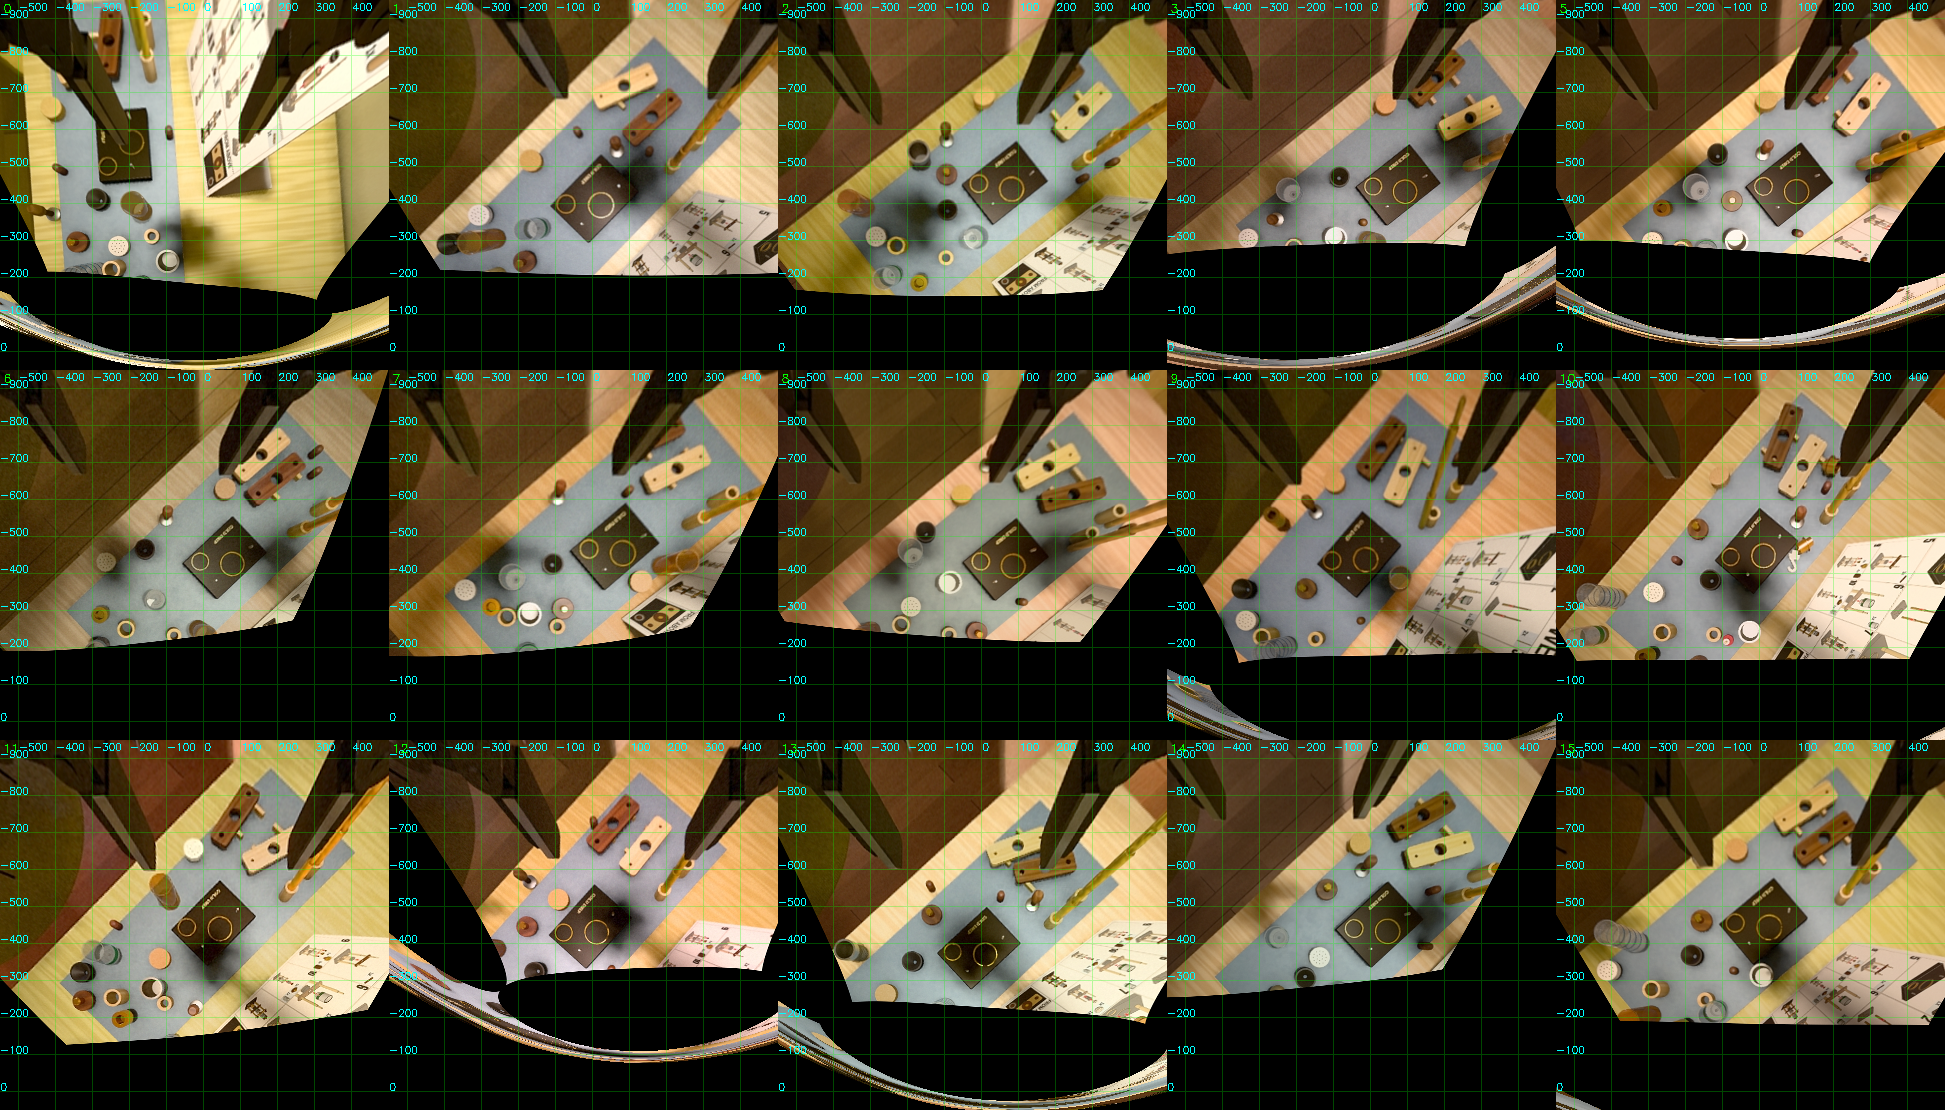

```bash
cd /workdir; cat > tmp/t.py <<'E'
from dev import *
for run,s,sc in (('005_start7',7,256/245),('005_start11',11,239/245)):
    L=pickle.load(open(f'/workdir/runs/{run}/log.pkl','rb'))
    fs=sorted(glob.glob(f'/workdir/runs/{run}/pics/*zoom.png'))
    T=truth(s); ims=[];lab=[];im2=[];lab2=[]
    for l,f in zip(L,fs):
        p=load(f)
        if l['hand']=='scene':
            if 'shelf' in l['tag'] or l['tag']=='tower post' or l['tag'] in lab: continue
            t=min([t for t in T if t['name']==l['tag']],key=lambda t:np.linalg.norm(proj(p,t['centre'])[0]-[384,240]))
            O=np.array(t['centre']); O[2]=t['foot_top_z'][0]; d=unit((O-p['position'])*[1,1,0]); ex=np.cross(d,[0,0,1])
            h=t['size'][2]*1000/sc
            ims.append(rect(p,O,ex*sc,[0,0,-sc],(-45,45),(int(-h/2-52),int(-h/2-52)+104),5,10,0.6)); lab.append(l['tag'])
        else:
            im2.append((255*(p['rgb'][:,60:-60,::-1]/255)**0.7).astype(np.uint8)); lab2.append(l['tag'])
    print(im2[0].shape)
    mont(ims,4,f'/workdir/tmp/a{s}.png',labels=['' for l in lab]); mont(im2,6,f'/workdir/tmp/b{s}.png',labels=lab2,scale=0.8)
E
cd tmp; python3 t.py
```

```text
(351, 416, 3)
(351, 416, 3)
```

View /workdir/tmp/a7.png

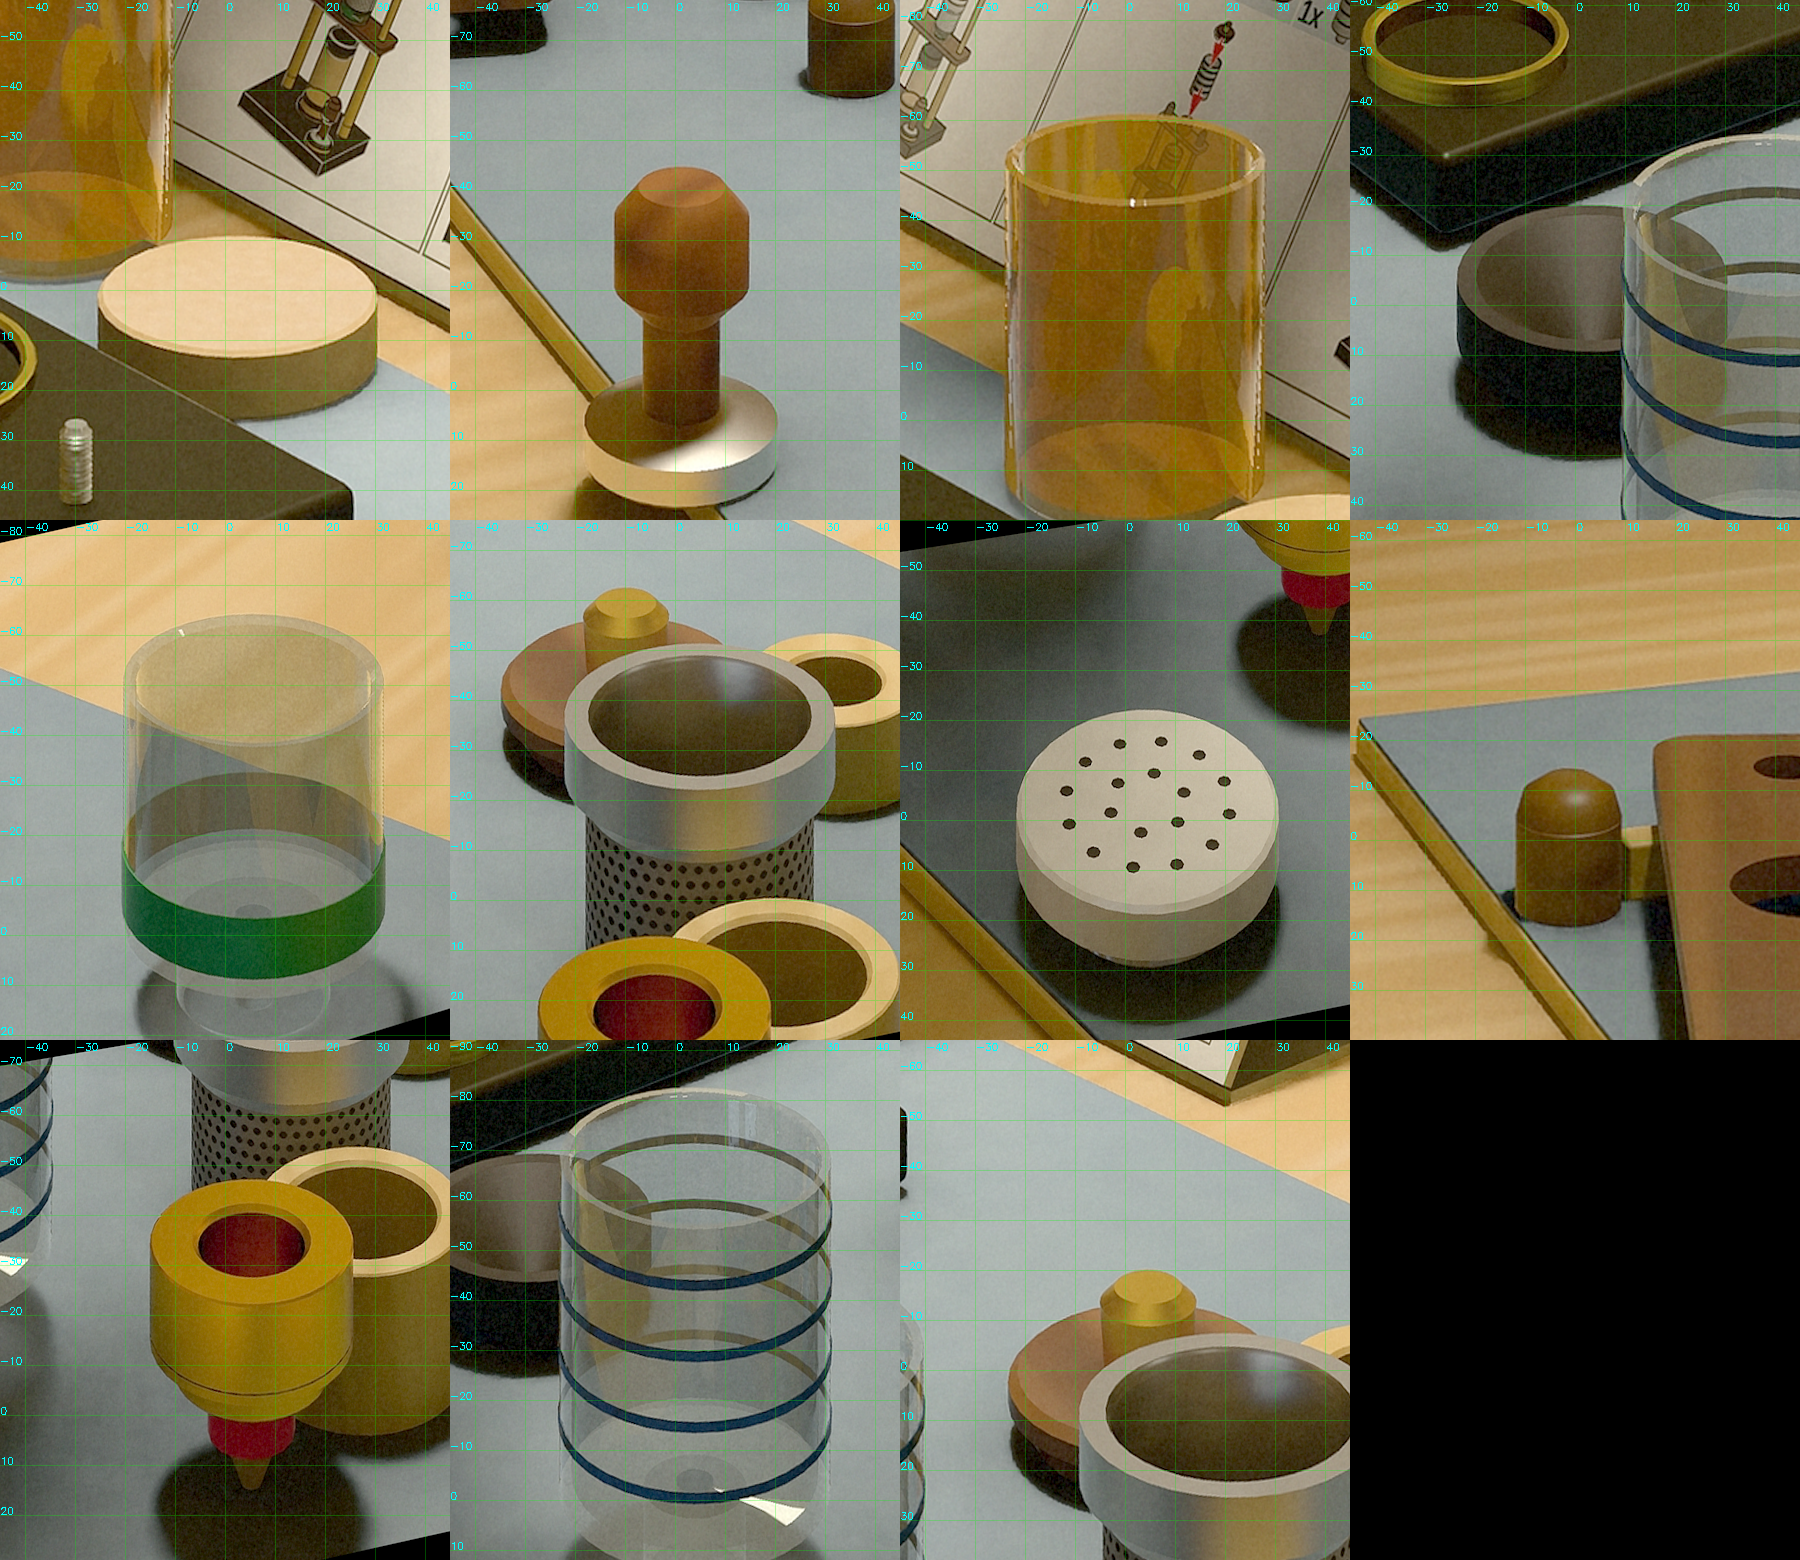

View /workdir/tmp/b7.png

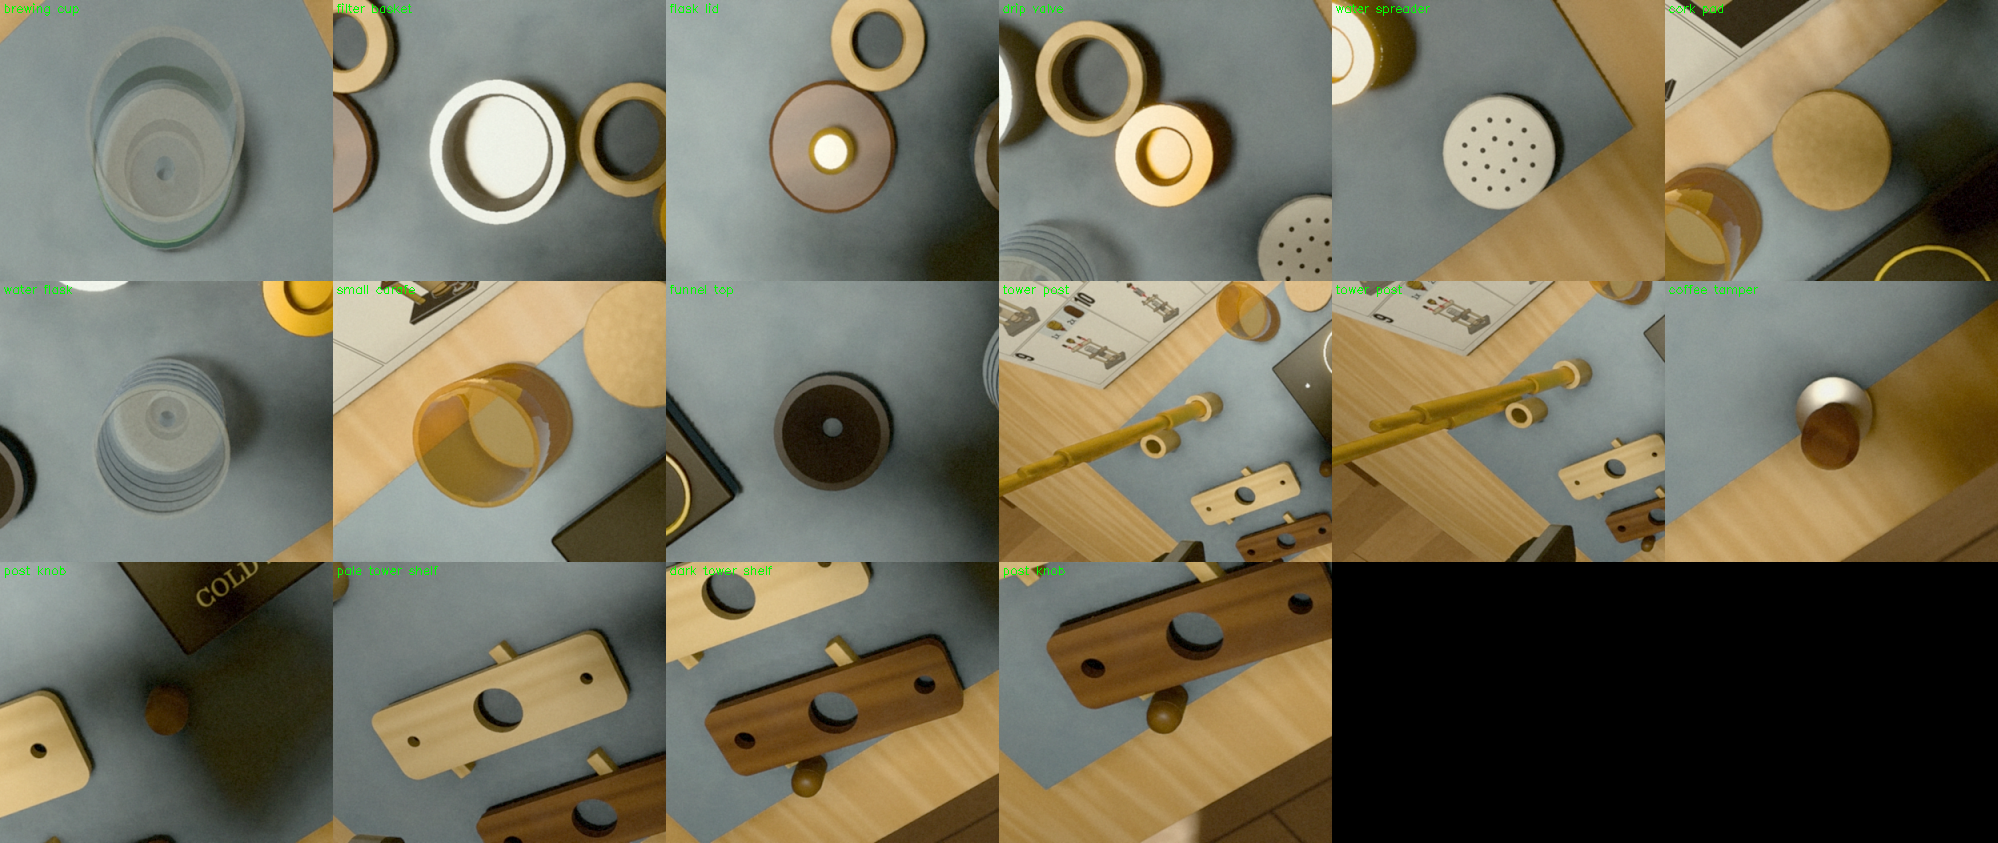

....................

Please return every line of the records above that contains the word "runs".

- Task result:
    L=pickle.load(open(f'/workdir/runs/{run}/log.pkl','rb'))
    fs=sorted(glob.glob(f'/workdir/runs/{run}/pics/*zoom.png'))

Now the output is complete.